Harvard Market shopping center developer Morris Groberman has had enough.

“Truly sad, but economically we could not keep it in operation; every time we fixed it, it was destroyed / vandalized,” Groberman tells CHS about his decision to finally kill off the notoriously broken escalator on the northeast corner of the shopping center at Broadway and Pike.

CHS looked at the history of the Harvard Market development here in 2010. Built as an old-school, parking lot-focused shopping center in the mid-90s, the project continues to be home to a mix of national and regional chains and local independents above a giant grocery store. And, for much of that time, the Harvard Market escalator has been unable to perform its duties of delivering shoppers up and down from the corner of Broadway and Pike.

This time, the fix will be permanent. Harvard Market will spend $160,000 changing the escalator to a staircase, according to a permit filed with the city.
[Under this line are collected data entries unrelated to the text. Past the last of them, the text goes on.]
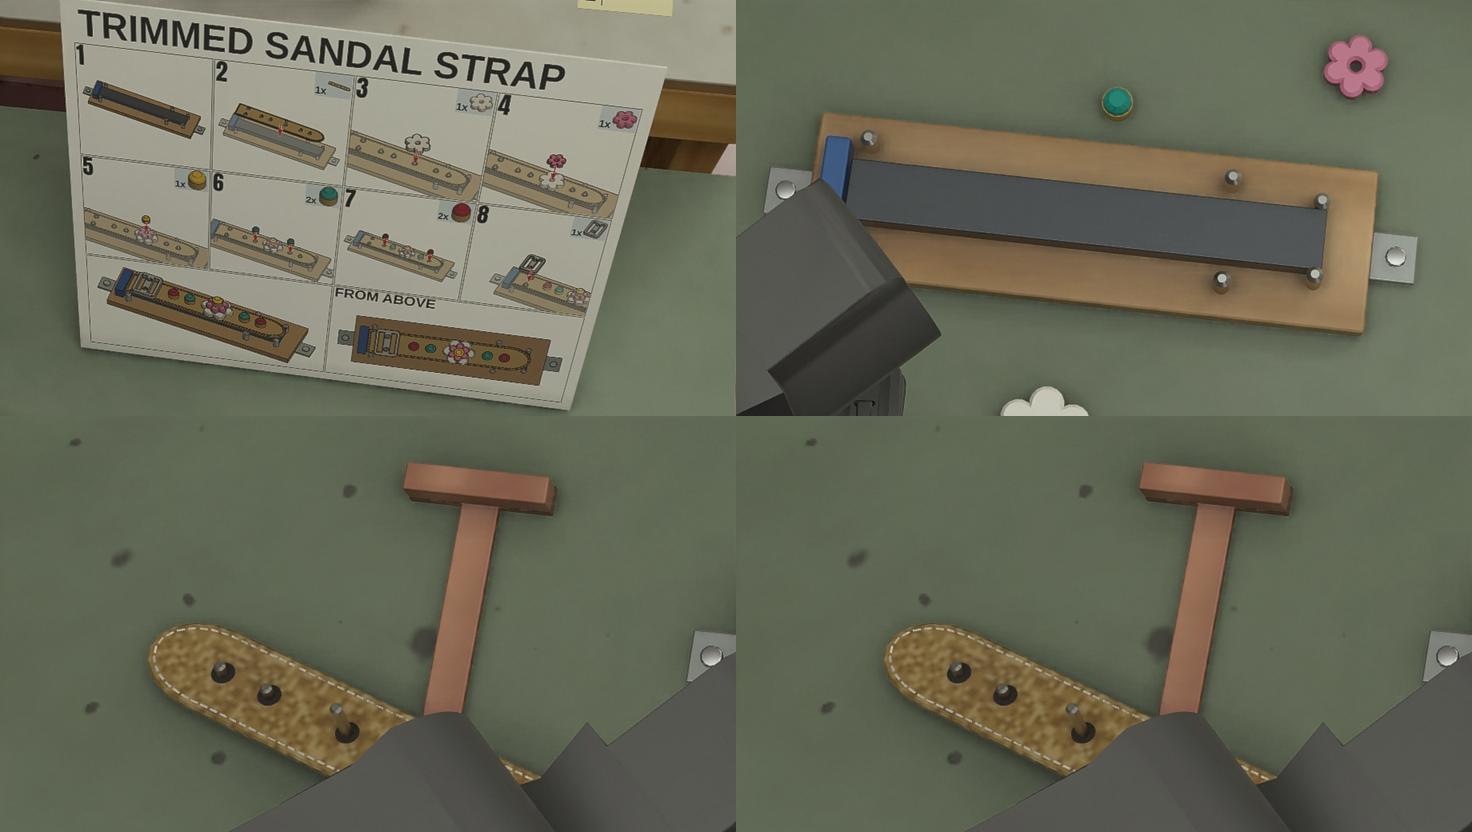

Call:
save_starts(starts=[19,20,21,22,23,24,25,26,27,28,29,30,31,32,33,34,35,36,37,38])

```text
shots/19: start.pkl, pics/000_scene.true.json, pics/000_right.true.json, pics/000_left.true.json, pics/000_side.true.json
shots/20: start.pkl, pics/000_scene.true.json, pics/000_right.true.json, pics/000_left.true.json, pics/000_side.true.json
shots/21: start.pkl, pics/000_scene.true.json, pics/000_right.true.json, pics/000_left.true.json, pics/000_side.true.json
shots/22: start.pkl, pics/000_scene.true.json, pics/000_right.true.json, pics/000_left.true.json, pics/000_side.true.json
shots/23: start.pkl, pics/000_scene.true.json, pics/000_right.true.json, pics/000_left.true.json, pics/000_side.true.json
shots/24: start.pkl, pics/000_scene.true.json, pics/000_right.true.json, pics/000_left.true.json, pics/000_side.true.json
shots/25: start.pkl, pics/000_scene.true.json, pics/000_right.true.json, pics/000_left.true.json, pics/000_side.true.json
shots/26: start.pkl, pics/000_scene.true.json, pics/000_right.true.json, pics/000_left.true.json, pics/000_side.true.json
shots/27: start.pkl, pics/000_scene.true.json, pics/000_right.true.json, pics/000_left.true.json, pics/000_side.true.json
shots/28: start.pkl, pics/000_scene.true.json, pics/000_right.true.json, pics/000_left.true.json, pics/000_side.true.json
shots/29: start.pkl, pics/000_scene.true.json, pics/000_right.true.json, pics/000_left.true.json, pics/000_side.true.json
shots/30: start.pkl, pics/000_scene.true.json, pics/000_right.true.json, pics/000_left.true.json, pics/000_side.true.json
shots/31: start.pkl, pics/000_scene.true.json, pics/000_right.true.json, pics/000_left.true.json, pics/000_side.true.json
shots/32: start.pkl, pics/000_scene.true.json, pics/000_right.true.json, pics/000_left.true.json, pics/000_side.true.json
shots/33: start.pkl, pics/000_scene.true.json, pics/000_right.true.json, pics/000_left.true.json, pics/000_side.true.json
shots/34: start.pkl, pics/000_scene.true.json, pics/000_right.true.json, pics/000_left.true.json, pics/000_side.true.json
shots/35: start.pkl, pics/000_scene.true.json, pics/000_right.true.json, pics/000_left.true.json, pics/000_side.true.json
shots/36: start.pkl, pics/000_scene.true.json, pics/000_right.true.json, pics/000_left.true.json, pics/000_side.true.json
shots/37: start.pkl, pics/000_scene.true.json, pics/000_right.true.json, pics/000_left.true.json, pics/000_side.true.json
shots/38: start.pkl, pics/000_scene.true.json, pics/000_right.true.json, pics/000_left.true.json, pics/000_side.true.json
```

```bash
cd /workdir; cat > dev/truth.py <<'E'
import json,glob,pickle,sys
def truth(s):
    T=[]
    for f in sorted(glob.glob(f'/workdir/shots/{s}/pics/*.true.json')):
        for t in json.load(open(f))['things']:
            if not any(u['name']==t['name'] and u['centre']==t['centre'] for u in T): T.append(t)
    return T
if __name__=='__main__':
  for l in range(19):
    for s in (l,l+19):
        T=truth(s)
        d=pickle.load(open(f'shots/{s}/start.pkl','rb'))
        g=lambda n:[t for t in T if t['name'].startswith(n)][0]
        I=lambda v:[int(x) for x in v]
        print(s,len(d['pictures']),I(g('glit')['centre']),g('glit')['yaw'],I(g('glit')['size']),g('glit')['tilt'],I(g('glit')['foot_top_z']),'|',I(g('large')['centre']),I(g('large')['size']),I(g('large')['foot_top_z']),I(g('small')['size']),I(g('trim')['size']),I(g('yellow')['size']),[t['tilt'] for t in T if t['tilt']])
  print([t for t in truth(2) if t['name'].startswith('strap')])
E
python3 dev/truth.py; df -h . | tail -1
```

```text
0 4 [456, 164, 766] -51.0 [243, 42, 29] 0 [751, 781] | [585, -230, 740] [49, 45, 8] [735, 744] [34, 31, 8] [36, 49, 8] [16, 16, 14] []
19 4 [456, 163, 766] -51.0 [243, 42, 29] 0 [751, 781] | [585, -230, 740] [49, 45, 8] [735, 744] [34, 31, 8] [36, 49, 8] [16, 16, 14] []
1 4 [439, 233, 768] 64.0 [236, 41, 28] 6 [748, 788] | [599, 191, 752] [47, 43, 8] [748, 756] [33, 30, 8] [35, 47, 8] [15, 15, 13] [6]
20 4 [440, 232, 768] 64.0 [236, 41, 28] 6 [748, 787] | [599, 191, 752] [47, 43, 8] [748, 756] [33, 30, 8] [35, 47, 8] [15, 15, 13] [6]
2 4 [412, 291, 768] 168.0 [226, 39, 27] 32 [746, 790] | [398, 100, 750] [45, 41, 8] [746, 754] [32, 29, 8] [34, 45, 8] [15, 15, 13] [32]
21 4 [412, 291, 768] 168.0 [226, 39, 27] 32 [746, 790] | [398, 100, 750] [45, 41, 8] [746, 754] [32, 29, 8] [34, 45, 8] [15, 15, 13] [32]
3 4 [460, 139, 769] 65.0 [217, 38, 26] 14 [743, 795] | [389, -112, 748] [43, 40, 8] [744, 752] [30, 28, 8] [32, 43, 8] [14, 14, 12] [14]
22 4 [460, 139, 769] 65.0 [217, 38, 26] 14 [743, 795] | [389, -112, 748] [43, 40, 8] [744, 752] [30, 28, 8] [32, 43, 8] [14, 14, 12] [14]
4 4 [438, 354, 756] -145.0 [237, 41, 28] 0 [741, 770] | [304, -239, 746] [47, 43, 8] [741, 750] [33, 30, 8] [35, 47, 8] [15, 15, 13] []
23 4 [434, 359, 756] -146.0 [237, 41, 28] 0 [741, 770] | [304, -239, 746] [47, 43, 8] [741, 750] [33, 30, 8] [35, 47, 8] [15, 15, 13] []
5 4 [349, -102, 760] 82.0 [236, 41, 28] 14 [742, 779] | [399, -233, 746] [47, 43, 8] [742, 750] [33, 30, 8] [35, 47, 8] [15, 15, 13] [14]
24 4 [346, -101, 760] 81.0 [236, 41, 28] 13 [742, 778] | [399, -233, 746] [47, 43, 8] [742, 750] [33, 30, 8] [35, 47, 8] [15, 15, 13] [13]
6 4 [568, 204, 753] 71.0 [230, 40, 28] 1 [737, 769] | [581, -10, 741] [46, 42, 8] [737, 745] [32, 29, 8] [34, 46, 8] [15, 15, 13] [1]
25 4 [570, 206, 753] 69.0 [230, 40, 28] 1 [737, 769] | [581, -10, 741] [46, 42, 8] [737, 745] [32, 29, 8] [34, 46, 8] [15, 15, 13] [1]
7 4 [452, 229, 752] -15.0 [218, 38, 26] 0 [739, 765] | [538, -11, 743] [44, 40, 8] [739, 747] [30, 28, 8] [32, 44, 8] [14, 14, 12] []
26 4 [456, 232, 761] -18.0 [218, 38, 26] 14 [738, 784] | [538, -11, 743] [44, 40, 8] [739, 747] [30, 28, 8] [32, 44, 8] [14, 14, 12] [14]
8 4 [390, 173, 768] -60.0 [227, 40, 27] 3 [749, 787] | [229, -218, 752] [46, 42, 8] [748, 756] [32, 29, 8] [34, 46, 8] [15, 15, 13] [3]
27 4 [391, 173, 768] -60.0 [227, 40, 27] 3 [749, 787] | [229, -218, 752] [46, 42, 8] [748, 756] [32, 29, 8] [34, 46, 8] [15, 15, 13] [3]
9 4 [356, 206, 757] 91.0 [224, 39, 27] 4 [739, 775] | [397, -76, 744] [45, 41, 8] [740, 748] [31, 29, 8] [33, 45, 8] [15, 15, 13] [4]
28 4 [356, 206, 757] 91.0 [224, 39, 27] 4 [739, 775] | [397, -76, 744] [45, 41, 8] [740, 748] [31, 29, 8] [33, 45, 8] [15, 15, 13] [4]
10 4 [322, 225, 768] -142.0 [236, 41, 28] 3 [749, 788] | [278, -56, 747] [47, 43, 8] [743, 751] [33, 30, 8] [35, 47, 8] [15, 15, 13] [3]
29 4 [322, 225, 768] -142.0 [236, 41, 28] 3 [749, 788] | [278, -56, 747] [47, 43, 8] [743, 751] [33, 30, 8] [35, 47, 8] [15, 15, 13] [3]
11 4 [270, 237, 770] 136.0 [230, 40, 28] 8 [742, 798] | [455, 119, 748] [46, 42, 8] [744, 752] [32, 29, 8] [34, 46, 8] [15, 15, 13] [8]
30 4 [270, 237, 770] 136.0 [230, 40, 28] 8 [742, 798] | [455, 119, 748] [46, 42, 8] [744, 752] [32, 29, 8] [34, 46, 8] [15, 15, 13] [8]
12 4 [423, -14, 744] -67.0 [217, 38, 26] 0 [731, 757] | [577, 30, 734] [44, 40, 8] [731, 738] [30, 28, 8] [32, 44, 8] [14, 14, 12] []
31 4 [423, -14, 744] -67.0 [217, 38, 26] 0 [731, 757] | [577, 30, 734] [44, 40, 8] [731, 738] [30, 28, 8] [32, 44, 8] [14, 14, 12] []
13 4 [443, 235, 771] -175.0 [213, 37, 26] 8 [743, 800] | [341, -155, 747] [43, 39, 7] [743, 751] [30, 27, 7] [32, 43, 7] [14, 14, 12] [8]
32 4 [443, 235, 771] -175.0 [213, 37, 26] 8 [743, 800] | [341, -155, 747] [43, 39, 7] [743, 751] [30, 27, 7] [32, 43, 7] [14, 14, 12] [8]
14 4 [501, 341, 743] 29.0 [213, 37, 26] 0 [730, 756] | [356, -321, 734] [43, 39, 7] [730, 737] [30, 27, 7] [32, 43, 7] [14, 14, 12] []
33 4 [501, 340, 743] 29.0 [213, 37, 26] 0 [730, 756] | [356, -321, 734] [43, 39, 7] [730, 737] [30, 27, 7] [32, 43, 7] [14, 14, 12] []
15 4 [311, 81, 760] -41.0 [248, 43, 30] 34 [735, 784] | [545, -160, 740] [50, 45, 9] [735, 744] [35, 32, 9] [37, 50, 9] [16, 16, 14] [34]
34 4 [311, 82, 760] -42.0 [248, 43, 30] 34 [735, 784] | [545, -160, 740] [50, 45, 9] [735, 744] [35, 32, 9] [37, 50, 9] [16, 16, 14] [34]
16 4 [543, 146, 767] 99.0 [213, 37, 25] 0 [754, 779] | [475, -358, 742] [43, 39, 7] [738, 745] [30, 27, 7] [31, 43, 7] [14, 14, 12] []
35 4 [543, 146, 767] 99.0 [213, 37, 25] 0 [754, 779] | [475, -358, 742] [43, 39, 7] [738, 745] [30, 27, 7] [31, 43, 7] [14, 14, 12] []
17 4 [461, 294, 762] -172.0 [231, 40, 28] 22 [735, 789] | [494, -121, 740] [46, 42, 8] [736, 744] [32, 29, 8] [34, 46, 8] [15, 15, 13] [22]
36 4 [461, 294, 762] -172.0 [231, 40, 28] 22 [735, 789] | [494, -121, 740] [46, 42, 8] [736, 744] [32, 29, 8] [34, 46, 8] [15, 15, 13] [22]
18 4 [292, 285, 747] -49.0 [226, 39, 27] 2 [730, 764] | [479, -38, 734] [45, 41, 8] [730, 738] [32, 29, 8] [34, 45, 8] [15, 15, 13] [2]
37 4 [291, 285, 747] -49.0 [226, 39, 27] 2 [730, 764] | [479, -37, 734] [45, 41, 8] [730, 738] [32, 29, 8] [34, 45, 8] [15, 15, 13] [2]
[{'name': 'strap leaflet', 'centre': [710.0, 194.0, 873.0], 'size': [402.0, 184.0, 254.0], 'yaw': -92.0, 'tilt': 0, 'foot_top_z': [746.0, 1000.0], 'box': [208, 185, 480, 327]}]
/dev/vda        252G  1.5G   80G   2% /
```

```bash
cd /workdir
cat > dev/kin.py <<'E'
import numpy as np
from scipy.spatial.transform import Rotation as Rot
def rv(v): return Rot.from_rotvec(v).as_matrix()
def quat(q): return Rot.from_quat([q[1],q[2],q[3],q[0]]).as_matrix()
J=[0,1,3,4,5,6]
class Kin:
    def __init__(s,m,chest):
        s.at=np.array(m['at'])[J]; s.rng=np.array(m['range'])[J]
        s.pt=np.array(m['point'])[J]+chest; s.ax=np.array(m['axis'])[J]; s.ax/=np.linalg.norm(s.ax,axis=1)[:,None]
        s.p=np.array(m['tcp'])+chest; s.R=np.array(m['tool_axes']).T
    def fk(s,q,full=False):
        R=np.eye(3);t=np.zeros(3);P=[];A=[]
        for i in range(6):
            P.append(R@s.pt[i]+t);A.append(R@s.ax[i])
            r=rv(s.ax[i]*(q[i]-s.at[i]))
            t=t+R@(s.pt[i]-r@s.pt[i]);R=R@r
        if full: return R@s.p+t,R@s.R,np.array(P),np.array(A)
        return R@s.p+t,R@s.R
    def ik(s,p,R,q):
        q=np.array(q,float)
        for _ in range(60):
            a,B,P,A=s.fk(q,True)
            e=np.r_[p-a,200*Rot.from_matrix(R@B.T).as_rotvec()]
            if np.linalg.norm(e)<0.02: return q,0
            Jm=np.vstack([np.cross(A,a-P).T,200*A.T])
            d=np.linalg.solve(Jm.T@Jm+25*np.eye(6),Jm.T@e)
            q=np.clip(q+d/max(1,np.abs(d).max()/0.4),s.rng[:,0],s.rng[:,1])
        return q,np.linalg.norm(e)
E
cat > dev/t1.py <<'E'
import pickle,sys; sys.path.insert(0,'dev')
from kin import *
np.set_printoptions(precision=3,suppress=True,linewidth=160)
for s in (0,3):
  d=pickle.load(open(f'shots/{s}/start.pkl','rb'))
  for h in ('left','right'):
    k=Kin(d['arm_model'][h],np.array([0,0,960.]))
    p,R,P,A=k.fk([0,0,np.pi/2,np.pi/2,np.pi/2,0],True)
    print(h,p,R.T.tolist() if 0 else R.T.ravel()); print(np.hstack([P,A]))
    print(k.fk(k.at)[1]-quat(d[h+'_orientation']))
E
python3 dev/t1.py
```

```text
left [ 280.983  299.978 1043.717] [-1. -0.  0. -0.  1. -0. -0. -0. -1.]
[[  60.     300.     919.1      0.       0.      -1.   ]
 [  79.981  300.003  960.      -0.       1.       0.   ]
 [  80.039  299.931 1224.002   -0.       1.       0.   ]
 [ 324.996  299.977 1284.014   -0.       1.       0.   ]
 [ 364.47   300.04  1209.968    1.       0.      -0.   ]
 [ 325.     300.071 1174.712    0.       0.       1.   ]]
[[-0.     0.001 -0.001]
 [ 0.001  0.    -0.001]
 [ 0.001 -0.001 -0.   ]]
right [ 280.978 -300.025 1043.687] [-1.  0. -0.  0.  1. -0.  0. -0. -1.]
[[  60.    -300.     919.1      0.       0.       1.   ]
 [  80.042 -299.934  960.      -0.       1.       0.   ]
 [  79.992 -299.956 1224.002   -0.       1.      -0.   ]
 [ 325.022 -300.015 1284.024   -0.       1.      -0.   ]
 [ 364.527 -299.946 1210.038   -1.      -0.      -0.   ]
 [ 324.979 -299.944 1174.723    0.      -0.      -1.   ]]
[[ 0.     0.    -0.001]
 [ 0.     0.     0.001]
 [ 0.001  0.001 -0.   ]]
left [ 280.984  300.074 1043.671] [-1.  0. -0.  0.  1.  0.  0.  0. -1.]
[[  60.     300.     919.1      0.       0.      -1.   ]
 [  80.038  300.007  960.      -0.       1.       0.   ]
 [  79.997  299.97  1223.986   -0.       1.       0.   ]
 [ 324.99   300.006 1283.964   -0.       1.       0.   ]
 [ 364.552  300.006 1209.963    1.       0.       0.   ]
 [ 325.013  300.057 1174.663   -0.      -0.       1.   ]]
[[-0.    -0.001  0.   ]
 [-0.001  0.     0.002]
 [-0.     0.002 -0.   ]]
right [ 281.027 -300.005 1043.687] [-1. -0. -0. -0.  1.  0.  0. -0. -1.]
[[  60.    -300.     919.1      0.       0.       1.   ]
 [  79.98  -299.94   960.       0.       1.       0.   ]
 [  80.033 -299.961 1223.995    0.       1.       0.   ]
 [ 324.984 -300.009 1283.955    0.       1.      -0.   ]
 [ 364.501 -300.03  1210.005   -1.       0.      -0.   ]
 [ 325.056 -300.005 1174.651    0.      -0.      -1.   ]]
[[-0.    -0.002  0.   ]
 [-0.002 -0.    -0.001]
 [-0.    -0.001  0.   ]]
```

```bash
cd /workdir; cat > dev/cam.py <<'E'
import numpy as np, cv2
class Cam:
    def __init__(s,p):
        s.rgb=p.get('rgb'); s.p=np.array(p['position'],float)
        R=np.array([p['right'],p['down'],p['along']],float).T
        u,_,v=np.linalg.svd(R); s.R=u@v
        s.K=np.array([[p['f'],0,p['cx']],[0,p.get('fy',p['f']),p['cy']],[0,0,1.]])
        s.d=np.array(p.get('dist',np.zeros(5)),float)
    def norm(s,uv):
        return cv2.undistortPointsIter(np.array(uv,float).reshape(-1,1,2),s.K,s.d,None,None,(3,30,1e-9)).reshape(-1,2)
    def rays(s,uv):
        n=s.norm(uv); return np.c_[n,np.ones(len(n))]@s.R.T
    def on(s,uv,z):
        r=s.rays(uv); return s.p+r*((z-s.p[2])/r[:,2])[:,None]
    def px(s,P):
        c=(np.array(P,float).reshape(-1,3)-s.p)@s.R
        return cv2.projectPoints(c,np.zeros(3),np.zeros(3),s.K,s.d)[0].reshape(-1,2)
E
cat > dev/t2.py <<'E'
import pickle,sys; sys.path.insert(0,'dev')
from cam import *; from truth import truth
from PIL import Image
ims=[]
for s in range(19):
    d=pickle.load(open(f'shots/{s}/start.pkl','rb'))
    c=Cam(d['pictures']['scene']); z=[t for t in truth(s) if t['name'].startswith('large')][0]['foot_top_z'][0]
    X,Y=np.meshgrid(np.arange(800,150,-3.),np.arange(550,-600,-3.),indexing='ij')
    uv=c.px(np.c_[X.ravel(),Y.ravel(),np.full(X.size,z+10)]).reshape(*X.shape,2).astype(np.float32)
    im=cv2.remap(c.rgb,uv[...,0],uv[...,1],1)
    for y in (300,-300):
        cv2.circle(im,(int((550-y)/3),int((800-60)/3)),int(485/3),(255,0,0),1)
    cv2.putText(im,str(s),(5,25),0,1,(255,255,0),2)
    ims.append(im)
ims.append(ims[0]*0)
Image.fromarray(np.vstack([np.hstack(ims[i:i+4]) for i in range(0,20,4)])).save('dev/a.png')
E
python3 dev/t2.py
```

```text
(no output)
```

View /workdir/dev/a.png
Groberman said yet another costly repair — $20,000 — and immediate return to broken status for the troubled escalator was the last straw.

In spring of 2012, we asked Groberman why the escalator connecting the sidewalk to the center’s upper level of stores and parking was always broken:

“We’ve spent a quarter of a million — $250,000 — repairing the escalator and the elevator,” Harvard Market partner Morris Groberman tells CHS. “Just when we think we have them fixed…” Groberman trails off. ”They’re very sensitive escalators.”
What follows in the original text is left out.